Fosamax vs Reclast (Zoledronic Acid): Real-World Evidence Comparison

At a glance
- Drug A / Alendronate (Fosamax), 70 mg oral tablet, once weekly
- Drug B / Zoledronic acid (Reclast), 5 mg IV infusion, once yearly
- Vertebral fracture RRR / Alendronate 47% (FIT, 1998); Zoledronic acid 70% (HORIZON-PFT, 2007)
- Hip fracture RRR / Alendronate 51% (FIT); Zoledronic acid 41% (HORIZON-PFT)
- Real-world adherence at 1 year / Alendronate ~50%; Zoledronic acid ~80 to 90% (single infusion)
- Mortality signal / Zoledronic acid reduced all-cause mortality 28% post-hip-fracture (HORIZON-PFT)
- Key side effect: Alendronate / GI irritation, esophagitis, must remain upright 30 min post-dose
- Key side effect: Zoledronic acid / Acute-phase reaction (flu-like symptoms) in ~30% after first infusion
- Dosing holiday evidence / Both drugs: consider drug holiday after 3 to 5 years in low-to-moderate risk patients per 2022 AACE guidelines
- Cost / Generic alendronate ~$10, $20/month; Reclast infusion ~$300, $1,200/year depending on site of care
What Are These Two Drugs and How Do They Work?
Both alendronate and zoledronic acid belong to the nitrogen-containing bisphosphonate class.
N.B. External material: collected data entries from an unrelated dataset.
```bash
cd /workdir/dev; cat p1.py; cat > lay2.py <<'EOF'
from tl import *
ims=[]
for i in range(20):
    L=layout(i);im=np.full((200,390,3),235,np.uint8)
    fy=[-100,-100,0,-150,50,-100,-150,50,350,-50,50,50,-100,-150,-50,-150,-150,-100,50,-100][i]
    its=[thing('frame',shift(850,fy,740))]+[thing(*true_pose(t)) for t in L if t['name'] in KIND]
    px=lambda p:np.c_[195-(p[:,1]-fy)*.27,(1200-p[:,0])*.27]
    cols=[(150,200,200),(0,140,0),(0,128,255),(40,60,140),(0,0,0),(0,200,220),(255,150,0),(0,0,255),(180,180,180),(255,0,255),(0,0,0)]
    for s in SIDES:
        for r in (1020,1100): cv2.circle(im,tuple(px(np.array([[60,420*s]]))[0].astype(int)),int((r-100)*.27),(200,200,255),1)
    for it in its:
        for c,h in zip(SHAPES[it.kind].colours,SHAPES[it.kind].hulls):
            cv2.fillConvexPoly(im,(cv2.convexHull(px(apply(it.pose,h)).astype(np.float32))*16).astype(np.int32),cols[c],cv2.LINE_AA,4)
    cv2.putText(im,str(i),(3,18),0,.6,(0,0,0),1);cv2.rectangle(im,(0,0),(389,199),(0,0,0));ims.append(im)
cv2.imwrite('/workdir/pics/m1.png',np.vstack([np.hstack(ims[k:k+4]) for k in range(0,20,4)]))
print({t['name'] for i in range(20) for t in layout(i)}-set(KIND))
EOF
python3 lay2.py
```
They bind hydroxyapatite on bone surfaces and are ingested by osteoclasts, where they inhibit farnesyl pyrophosphate synthase, an enzyme in the mevalonate pathway. This halts osteoclast-mediated bone resorption. The pharmacological mechanism is identical; the route, dosing frequency, and pharmacokinetics differ substantially.
Alendronate (Fosamax)
Alendronate was FDA-approved for postmenopausal osteoporosis in 1995 [1]. The standard dose for treatment is 70 mg orally once weekly (or 10 mg daily). Oral bioavailability is approximately 0.6 to 0.7% under fasting conditions and drops by roughly 60% when taken with food or coffee [2]. Patients must take alendronate with plain water at least 30 minutes before eating and stay upright to minimize esophageal exposure.
Generic alendronate became widely available after 2008. Today it costs approximately $10, $20 per month at most U.S. Pharmacies, making it the lowest-cost bisphosphonate option.
Zoledronic Acid (Reclast)
Zoledronic acid 5 mg IV was FDA-approved for postmenopausal osteoporosis in 2007 [3]. One 15-minute infusion per year replaces 52 weekly pills. Bioavailability is 100% by definition via IV route. The drug accumulates in bone with a terminal half-life exceeding 10 years, which supports annual or even less-frequent dosing after an initial treatment period [4].
Reclast is also approved for glucocorticoid-induced osteoporosis, Paget disease of bone, and fracture-repair prevention after hip fracture. That last indication is unique among bisphosphonates.
Fracture Efficacy: What the Key Trials Show
FIT (Fracture Intervention Trial), Alendronate
The Fracture Intervention Trial (FIT), published in JAMA in 1998 (N=2,027 women with low femoral-neck BMD), showed that alendronate reduced the risk of vertebral fracture by 47% (relative risk 0.53, 95% CI 0.41 to 0.68) and hip fracture by 51% compared to placebo over approximately 3 years [5]. Non-vertebral fracture risk fell by 20%. FIT remains the foundational efficacy dataset for alendronate.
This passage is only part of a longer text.